Le taux de réponse aux premiers messages indique si le message résonne. Les benchmarks sectoriels disponibles (Sopro, Belkins) situent la fourchette correcte entre 5 et 10% sur les premiers contacts en prospection froide B2B. En dessous de 3%, le message ou la cible est à retravailler.
Le nombre de leads chauds ou tièdes générés par mois est la seule métrique qui compte vraiment pour un fondateur : combien de conversations commerciales la machine a-t-elle ouvertes ? Un lead chaud ou tiède, c’est une réponse positive, quelqu’un qui exprime un intérêt, pose une question sur l’offre, ou accepte un rendez-vous.

Je calcule ces métriques automatiquement dans la section Analytics. Je commence chaque synthèse par un texte interprétatif : ce qui fonctionne, ce qui est à ajuster, quelle action prioriser. Pour un fondateur solo, ce résumé est souvent suffisant. Pas besoin de creuser dans les données brutes.
Si le taux de réponse chute après quelques semaines, c’est généralement un signal que le persona est à affiner. Si les leads chauds sont là mais que les conversations ne convertissent pas, le problème est ailleurs, dans la qualification commerciale plutôt que dans la prospection : revoir le persona pour filtrer sur un signal d’intention plus précis, ou auditer les messages de premier contact pour vérifier qu’ils qualifient le besoin avant de proposer une suite. L’article meilleurs agents IA pour la prospection B2B peut vous aider à situer LEO par rapport aux autres options si vous voulez comparer avant de vous engager.
De l’onboarding au premier prospect en une session
La friction d’entrée est délibérément basse. Lors du premier run, je collecte votre contexte, génère une offre et un persona que vous validez, puis je trouve un premier prospect, l’enrichis, et prépare une première action de contact, le tout dans la même session.

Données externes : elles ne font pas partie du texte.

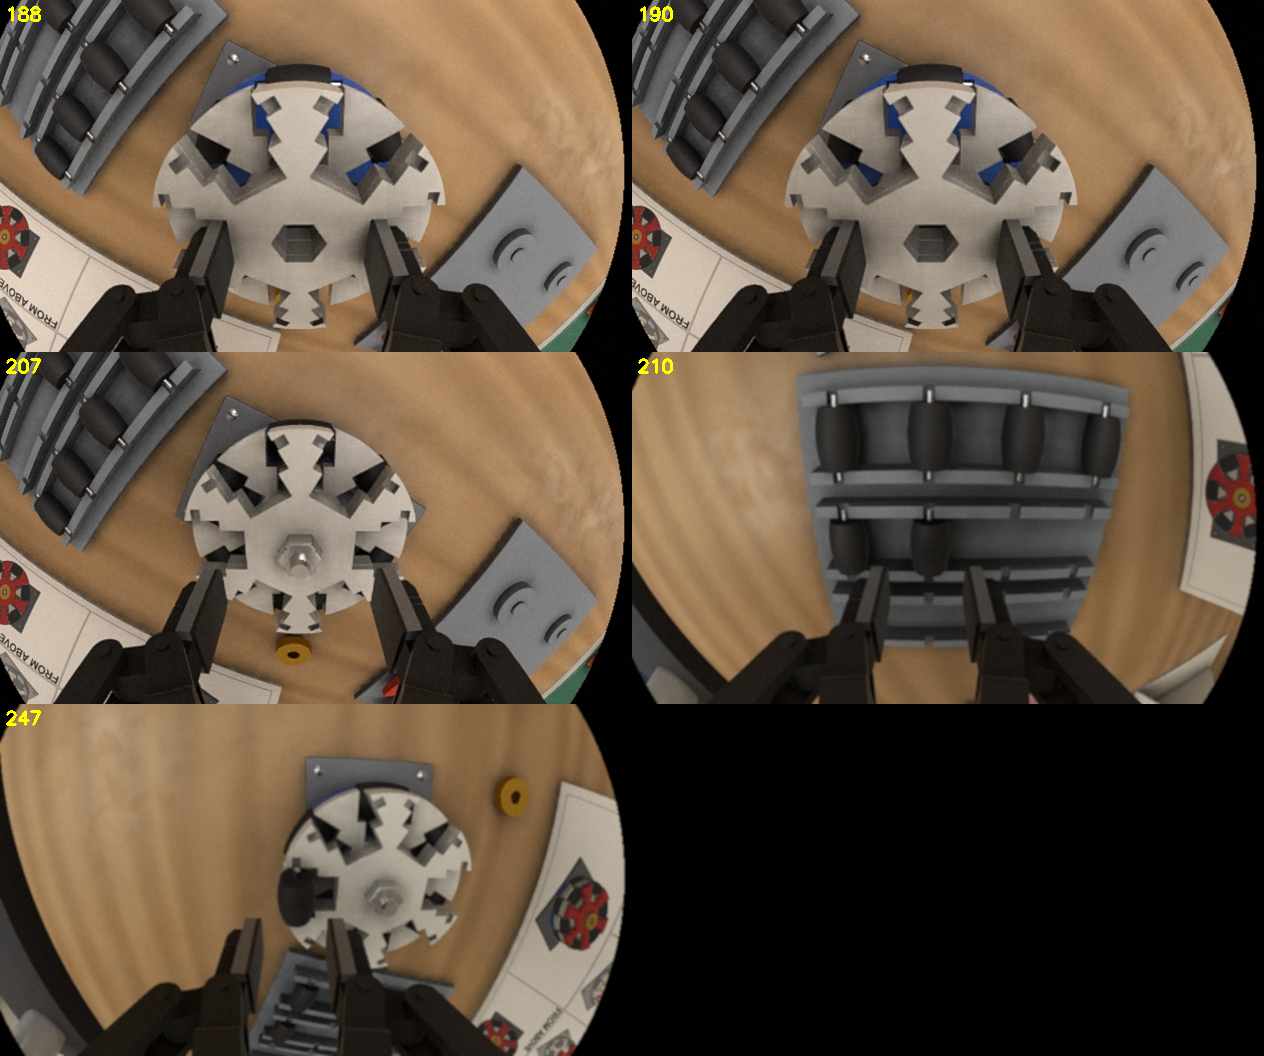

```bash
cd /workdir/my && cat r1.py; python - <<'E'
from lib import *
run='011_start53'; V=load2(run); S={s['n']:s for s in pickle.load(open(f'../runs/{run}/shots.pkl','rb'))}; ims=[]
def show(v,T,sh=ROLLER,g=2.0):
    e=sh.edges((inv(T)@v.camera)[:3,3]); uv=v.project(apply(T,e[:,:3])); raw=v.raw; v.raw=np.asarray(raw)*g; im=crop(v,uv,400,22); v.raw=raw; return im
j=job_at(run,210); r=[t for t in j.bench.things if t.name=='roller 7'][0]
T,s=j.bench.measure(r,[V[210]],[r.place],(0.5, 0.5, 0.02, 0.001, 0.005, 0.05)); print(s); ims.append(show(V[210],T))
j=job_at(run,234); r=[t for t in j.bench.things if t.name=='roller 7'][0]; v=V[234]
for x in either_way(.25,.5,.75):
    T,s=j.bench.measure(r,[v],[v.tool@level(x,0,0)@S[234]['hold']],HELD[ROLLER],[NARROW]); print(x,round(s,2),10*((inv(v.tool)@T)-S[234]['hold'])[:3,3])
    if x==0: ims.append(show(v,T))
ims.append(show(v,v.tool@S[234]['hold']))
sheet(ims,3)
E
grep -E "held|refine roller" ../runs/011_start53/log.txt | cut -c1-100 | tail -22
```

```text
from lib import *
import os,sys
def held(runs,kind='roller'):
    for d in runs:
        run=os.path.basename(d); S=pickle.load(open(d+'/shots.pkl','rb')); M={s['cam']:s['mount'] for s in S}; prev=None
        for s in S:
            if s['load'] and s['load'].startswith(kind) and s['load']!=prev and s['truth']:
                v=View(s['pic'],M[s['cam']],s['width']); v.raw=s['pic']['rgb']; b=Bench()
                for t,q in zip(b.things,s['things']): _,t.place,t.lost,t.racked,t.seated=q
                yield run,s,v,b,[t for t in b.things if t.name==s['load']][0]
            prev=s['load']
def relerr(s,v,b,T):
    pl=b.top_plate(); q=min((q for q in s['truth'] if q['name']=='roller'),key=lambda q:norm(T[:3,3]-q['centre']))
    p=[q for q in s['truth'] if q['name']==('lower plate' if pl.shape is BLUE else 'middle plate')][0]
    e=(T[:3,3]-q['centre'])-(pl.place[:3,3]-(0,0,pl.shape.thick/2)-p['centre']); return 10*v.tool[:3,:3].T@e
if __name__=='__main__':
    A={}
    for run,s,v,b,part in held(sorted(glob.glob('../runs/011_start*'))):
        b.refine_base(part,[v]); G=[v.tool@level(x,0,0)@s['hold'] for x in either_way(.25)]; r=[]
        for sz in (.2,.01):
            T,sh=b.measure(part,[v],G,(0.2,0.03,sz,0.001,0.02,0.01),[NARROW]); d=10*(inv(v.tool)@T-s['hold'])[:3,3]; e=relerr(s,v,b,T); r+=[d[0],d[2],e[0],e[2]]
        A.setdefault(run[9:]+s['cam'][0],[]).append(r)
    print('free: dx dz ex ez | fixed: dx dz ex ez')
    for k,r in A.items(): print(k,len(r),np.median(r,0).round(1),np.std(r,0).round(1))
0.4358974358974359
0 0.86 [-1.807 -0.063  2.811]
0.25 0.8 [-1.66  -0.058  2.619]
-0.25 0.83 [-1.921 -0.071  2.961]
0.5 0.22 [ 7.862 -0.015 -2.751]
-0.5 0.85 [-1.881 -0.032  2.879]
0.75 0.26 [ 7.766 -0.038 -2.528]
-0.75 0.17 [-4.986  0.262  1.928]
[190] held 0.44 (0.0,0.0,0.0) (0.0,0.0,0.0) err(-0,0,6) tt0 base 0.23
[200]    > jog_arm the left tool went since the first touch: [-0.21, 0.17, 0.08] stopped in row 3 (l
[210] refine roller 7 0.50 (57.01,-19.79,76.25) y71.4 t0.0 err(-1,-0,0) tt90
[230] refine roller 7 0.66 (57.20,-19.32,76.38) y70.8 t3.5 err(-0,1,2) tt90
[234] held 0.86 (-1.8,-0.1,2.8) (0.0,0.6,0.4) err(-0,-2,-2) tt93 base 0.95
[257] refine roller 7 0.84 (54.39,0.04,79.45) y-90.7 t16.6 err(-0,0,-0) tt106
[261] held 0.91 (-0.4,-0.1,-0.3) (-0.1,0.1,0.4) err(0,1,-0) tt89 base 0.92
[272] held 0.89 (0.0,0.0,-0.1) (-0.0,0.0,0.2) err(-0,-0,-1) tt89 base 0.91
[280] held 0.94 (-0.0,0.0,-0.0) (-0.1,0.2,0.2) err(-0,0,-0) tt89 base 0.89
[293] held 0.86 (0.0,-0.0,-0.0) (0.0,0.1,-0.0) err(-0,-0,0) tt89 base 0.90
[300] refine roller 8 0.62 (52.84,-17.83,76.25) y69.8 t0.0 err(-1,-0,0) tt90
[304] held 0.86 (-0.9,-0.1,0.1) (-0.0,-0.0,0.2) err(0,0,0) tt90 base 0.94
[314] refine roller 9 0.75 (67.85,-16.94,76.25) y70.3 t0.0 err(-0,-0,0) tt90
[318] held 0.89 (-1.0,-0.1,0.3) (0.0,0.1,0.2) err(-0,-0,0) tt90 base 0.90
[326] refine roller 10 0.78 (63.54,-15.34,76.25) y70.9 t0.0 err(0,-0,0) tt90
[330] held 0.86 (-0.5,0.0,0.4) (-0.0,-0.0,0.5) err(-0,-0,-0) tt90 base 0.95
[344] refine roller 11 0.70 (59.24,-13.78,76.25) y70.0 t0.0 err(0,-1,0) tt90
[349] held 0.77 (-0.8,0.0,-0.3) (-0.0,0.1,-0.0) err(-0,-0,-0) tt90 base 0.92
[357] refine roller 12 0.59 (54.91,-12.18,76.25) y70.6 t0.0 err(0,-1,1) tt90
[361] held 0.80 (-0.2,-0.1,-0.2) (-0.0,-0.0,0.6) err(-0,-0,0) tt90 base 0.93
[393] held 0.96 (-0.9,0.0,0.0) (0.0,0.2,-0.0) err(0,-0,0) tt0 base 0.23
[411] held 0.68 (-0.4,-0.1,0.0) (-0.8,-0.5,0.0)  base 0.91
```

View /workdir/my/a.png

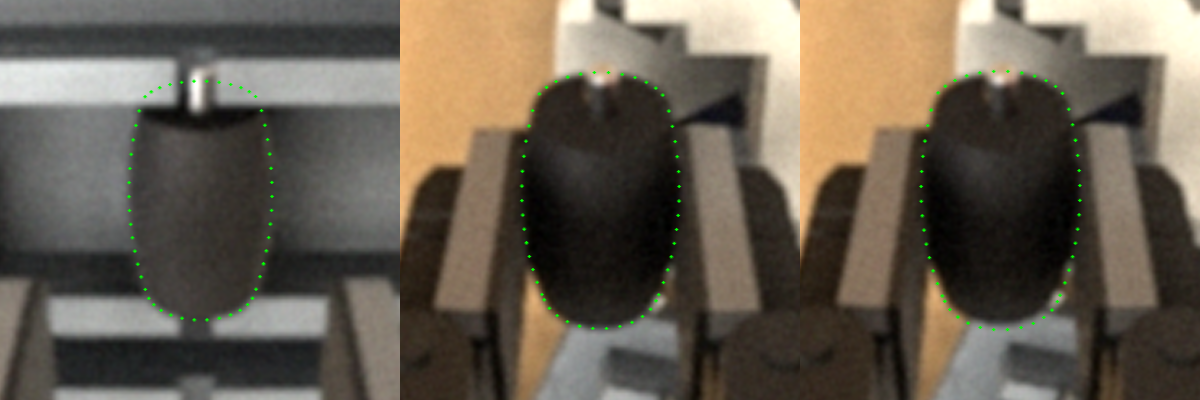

À la fin de l’onboarding, vous choisissez un plan et activez l’essai de 14 jours. Les 250 crédits d’essai sont suffisants pour valider que le ciblage est bon et voir les premières réponses arriver avant de vous engager sur un plan payant. Ces crédits couvrent l’ensemble des 14 jours et ne se rechargent pas comme les crédits d’un plan mensuel.
Si vous voulez activer le mode Auto dès l’essai, vous pouvez le faire. Je prépare la configuration recommandée et vous la validez avant le lancement. L’automatisation démarre immédiatement après.
Pour un fondateur solo qui n’a jamais eu de processus de prospection structuré, le retour sur investissement se mesure rapidement. Sur le plan Start à 59 €/mois, un seul client signé amortit entre 2 et 6 mois d’abonnement selon la valeur du contrat. La variable n’est pas de savoir si la machine tourne : c’est de savoir combien de temps il vous faut pour transformer le premier pipeline prévisible en contrat signé.